Prof. Nandini Gooptu traces the responses and the shifts in views from the early years of Independence to the emergence of mass democracy and populism occupying centre stage during the Indira Gandhi era and since then. She describes the middle class aversion to populist policies, especially their view that the poorer masses force populist policies on politicians. Despite declaration of inclusion of the poor “They have faced marginalisation and exclusion in the urban settings at the same time.”

Two economists study issues concerning measurement of poverty, patterns and determinants. Data for the years for the current decade do not establish that growth contributed to significant poverty reduction. There was stagnation in agriculture and the Dalits and adivasis who are still engaged as agricultural labourers have the highest incidence of poverty. There is close correlation between poverty and social structure in India, and, in particular, the persistence of caste-based social hierarchy of occupations in rural India.

Penny Vera-Sanso of the University of London has spent several years studying the conditions of the ageing poor in the slums of Chennai.

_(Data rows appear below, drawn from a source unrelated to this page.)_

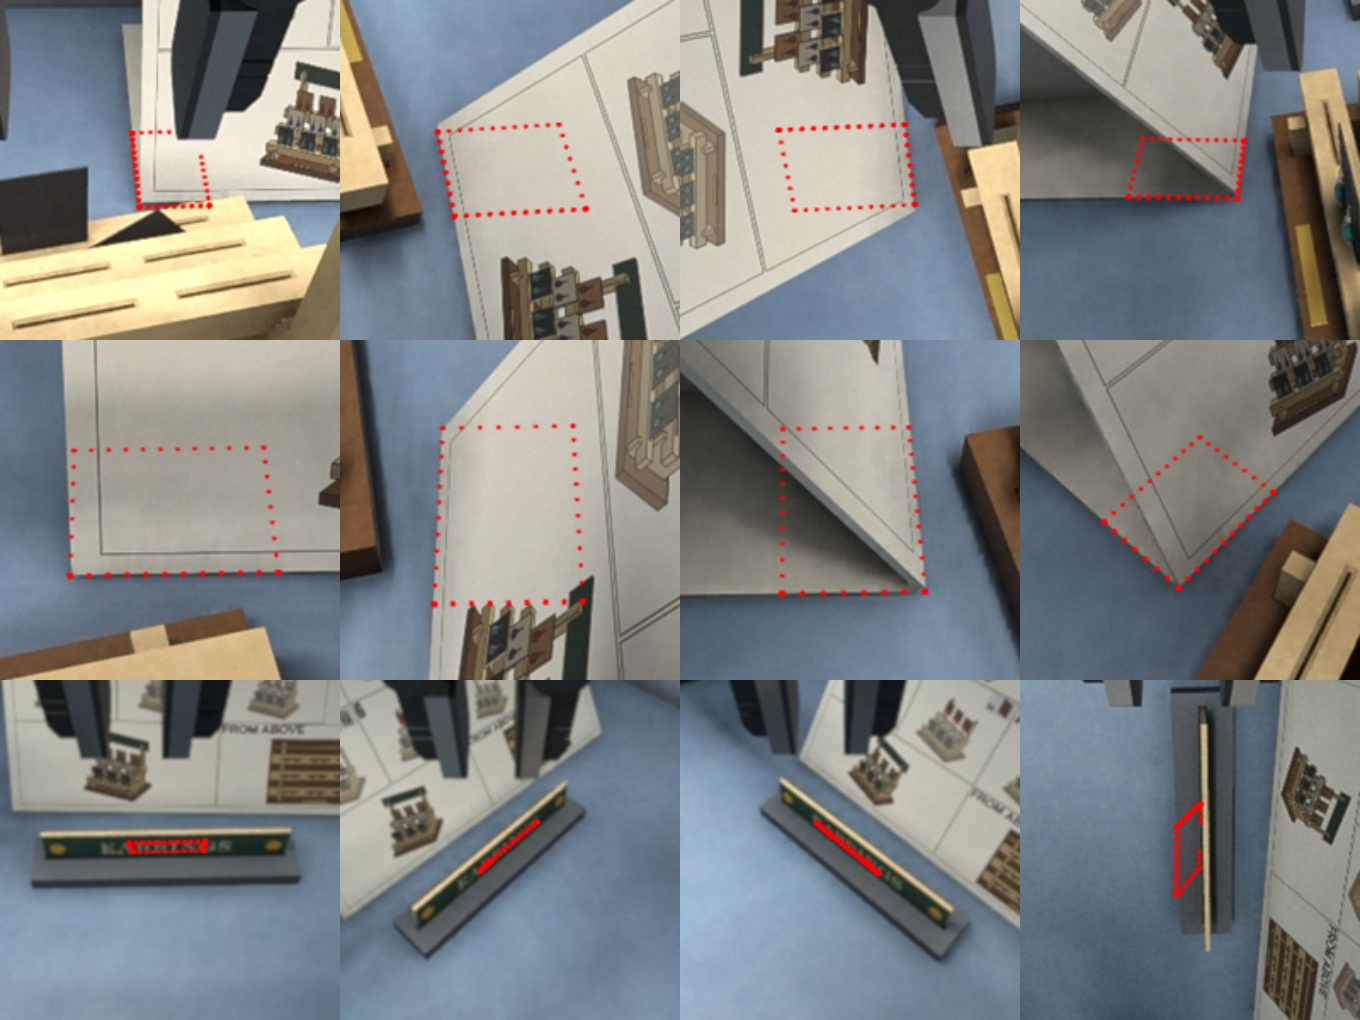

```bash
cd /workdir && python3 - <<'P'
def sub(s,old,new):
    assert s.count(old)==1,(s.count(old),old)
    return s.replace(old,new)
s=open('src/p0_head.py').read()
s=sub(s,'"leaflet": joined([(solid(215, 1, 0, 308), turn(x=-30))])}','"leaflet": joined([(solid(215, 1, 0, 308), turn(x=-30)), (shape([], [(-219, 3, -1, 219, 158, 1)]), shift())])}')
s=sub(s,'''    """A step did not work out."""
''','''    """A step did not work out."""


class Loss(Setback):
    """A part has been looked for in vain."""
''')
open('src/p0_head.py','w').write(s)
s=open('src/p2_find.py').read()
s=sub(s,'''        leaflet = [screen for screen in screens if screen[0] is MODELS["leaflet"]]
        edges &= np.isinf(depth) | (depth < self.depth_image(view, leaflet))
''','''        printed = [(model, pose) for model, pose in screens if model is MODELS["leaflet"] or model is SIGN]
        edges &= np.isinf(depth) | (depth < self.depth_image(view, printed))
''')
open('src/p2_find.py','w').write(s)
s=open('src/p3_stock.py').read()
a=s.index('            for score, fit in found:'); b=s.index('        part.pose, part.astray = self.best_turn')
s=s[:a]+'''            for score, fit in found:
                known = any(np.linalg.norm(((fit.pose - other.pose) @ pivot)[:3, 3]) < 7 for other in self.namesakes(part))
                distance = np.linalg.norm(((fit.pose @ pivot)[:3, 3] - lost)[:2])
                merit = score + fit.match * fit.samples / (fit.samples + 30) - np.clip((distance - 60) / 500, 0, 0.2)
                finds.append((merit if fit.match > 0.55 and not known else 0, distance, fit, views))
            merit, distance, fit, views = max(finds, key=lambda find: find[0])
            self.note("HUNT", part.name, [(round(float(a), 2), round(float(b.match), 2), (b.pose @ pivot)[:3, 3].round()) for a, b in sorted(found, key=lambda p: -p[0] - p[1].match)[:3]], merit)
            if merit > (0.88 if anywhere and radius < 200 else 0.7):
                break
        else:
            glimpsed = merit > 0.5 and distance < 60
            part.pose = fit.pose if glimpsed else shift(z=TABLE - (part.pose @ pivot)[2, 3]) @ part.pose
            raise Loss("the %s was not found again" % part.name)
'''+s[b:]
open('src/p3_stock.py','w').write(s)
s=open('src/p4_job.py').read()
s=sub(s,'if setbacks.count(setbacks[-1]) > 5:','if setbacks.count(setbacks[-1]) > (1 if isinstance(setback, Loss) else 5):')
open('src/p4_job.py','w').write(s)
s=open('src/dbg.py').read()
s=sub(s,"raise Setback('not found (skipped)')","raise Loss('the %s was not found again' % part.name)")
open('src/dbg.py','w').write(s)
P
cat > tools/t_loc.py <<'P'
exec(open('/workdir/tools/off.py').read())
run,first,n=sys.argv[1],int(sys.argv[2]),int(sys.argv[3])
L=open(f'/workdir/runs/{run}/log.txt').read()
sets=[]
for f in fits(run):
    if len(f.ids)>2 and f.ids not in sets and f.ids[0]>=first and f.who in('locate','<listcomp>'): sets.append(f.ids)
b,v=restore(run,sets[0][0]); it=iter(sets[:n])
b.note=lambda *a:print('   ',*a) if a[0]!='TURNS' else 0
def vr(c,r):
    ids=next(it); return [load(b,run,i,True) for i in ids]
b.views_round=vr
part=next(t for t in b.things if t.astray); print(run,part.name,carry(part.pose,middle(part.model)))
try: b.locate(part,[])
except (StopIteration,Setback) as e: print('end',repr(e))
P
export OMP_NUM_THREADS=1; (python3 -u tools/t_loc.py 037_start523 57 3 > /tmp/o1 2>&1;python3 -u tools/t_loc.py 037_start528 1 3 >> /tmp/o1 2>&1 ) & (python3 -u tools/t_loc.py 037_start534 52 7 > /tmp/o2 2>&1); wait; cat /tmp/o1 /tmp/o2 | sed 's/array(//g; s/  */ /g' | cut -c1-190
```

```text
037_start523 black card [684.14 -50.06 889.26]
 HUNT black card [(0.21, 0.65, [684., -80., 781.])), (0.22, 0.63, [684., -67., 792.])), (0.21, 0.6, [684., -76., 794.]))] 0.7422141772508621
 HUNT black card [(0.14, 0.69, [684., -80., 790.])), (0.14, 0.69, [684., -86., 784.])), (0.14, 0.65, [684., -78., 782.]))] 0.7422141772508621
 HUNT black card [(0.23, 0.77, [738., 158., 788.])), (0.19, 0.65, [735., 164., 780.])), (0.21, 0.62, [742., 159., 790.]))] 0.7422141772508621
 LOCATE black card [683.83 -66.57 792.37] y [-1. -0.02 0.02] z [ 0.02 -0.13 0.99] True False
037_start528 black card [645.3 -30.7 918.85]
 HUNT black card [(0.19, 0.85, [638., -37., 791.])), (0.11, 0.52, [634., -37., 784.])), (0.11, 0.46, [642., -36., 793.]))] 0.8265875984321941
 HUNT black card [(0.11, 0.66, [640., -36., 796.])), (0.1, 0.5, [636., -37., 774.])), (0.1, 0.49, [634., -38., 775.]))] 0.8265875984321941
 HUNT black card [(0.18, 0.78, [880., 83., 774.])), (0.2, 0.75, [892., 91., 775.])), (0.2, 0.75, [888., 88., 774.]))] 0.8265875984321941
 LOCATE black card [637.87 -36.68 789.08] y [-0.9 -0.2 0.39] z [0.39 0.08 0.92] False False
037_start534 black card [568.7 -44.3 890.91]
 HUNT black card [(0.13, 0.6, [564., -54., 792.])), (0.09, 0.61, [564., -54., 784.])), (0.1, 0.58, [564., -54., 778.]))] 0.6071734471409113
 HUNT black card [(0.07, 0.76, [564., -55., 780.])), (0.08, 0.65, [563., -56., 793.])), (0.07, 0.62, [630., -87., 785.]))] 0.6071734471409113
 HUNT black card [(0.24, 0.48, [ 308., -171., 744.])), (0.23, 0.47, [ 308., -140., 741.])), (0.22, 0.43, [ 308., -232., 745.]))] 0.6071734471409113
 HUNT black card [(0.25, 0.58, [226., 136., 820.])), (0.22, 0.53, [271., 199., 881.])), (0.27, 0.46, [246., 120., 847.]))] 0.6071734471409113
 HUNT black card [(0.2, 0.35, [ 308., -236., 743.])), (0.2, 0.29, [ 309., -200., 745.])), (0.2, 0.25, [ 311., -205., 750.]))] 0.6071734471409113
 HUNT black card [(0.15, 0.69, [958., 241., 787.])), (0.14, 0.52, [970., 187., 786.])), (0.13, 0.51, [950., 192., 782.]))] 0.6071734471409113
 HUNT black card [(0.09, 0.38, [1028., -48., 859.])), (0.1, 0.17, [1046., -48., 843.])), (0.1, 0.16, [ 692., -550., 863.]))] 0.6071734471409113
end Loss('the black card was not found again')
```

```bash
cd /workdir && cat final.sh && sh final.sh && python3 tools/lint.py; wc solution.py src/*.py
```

Her findings are disturbing and overturn the conventional, middle class perception about them. Apart from the demographic transition which increases the number of the aged, especially women, other factors deepen their vulnerability. The increase in labour supply depresses wages and wage reduction pushes families to send more into the labour market, in particular the elderly. Children are unable to complete education beyond the fifth class. Aged people are driven to take up jobs in service sectors such as hospitality and security. “Contrary to received wisdom, the flow of income, assets, and labour is more often down the generations than up.”

Part II of the book examines policies towards targeting poor. The targeted approaches work well when aimed at a small minority. The number game is more to restrict the budgetary (fiscal) outlays than to serve the society at large. Targeting the poor may keep the poor alive and the economy growing. “But we will be a long way from being a developed country.” Later day attempts to marketise welfare or social security measures have adverse consequences. It results in the withdrawal of the state. The well-to-do groups avoid state schools and state schools become the refuge for the poor. Similar is the fate of state hospitals.

One chapter studies the fascinating and complex relations between education and rural poverty in Chhatisgarh. It offers an insight into social mores that prevent children from getting higher education. Girls become liabilities in the marriage market and educated boys become unemployable in agriculture. It is distressing to be told that “without the guarantee of viable economic returns, people living in rural poverty will remain reluctant to invest in schooling beyond Class 5.”

The chapter on agricultural dynamics in Cauvery Delta offers a refreshing contrast to other chapters. It shows how the working of democratic forces since mid-1960s through the Dravidian and Left parties has led to “a general rise in living standards … with modest agricultural growth, local industrialisation and an active role for the state.”

Barbara Harris-White dampens this optimism with her attack on the perils of following neo-liberal policies based on ‘marketisation’ and ‘commodification.’ As she adds, “… states like Tamil Nadu rub political salt in the wound by expanding the state-owned outlets for alcohol into rural villages.” Expenditure on freebies is met out of excise revenues, which drives more and more families into debt and deeper into the poverty pit.

This book is the result of dedicated research by scholars who have spent years on field work in parts of India with commitment and compassion for the poor. It deserves to be on the top drawer of policymakers and institutions teaching Development Economics.